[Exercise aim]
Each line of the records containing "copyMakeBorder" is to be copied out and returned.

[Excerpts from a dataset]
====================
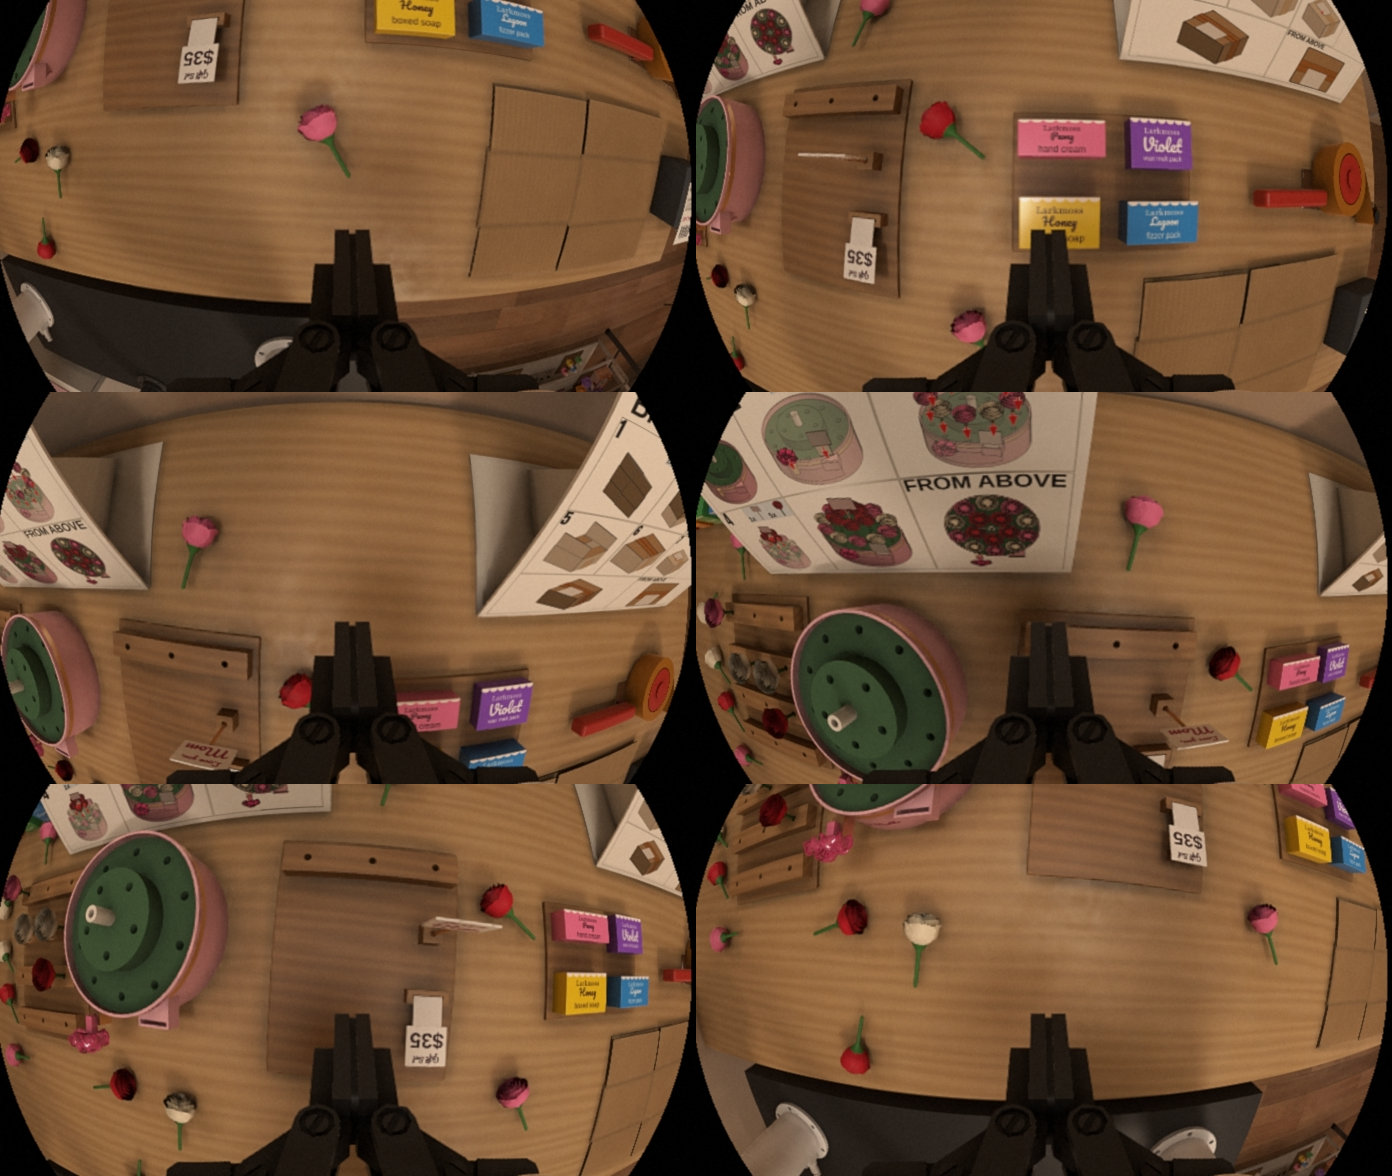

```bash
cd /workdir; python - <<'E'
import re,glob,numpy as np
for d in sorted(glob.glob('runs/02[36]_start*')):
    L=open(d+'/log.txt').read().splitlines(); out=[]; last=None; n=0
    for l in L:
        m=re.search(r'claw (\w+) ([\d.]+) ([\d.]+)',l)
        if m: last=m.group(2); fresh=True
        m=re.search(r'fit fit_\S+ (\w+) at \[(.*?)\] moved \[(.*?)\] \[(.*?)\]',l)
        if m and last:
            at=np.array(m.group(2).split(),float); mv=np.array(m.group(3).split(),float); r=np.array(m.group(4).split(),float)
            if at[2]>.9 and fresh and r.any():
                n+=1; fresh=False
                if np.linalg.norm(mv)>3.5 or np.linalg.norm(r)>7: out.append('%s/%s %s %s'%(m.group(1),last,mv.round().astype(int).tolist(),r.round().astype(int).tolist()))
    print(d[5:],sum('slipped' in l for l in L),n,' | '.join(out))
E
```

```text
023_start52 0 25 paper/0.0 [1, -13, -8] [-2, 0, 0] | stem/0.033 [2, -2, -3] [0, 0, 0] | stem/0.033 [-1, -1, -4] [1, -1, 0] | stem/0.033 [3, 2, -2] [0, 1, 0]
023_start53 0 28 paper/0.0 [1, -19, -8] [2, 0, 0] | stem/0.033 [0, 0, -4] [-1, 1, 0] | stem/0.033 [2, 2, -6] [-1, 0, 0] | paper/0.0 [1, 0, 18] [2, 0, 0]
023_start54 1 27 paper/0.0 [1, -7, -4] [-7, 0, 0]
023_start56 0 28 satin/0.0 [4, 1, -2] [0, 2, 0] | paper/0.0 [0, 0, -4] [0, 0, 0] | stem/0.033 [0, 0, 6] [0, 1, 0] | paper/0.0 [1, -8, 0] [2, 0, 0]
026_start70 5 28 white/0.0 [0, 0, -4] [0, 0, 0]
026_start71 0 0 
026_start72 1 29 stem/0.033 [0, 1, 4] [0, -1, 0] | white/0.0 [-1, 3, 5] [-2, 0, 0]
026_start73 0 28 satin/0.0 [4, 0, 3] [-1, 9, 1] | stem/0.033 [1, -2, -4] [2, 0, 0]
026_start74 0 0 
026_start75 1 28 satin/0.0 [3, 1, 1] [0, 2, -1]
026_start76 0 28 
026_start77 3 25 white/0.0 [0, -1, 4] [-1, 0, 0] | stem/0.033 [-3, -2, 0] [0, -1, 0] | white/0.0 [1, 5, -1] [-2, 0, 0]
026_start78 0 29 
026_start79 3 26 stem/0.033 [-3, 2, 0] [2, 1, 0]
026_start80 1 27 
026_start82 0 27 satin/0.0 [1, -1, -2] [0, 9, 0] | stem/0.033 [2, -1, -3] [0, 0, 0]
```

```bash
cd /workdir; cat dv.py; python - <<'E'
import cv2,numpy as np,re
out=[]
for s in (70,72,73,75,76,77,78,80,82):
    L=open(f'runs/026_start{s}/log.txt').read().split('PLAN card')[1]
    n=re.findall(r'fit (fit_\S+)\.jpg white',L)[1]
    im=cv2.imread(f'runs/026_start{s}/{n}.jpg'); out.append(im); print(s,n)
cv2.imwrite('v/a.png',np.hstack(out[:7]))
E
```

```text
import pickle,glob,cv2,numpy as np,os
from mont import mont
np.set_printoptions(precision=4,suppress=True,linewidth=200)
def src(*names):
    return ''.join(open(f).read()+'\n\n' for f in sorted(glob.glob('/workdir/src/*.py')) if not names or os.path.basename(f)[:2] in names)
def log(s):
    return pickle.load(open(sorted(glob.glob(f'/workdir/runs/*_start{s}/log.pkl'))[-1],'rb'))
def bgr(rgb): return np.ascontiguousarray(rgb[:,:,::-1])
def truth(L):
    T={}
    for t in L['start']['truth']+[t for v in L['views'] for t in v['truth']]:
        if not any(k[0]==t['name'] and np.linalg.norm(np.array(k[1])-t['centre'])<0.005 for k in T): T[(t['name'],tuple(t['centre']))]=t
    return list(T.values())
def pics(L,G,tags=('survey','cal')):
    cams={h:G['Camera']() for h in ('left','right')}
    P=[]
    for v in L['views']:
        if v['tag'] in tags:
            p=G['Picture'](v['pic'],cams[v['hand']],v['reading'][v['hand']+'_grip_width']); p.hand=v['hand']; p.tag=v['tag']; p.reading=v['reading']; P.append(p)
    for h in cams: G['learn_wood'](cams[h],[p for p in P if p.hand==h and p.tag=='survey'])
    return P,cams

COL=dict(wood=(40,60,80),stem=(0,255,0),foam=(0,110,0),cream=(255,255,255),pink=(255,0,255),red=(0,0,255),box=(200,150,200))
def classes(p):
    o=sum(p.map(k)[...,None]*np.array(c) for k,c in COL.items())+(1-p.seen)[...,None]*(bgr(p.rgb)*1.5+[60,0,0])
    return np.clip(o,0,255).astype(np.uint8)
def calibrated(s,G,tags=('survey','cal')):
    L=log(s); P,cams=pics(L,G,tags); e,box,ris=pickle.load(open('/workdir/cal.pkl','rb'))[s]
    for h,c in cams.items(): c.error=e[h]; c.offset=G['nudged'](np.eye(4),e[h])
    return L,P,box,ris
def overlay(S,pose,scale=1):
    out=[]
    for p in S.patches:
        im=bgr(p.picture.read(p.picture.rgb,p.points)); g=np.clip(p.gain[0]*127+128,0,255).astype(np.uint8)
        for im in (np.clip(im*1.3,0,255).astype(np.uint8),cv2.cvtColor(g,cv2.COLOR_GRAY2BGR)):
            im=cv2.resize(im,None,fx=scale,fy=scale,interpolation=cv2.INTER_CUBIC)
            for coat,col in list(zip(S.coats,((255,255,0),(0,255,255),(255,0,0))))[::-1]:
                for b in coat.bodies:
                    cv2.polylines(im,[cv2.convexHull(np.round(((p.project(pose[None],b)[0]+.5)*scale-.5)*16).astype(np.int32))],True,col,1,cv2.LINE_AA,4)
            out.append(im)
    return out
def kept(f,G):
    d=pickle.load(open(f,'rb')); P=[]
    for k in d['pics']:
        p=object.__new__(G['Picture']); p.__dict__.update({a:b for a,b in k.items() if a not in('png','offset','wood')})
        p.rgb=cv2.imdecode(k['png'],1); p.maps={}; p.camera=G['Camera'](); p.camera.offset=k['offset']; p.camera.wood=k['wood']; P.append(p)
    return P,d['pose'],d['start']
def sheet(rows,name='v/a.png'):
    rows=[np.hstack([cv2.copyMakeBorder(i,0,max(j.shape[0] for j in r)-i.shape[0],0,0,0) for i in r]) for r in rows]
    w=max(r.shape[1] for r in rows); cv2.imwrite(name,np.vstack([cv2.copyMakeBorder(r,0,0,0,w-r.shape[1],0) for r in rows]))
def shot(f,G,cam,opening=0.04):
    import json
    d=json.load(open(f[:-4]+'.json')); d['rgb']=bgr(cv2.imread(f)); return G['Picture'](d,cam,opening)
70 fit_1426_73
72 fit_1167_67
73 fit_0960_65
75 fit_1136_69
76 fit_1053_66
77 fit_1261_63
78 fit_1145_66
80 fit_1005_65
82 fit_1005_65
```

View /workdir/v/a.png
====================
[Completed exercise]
    rows=[np.hstack([cv2.copyMakeBorder(i,0,max(j.shape[0] for j in r)-i.shape[0],0,0,0) for i in r]) for r in rows]
    w=max(r.shape[1] for r in rows); cv2.imwrite(name,np.vstack([cv2.copyMakeBorder(r,0,0,0,w-r.shape[1],0) for r in rows]))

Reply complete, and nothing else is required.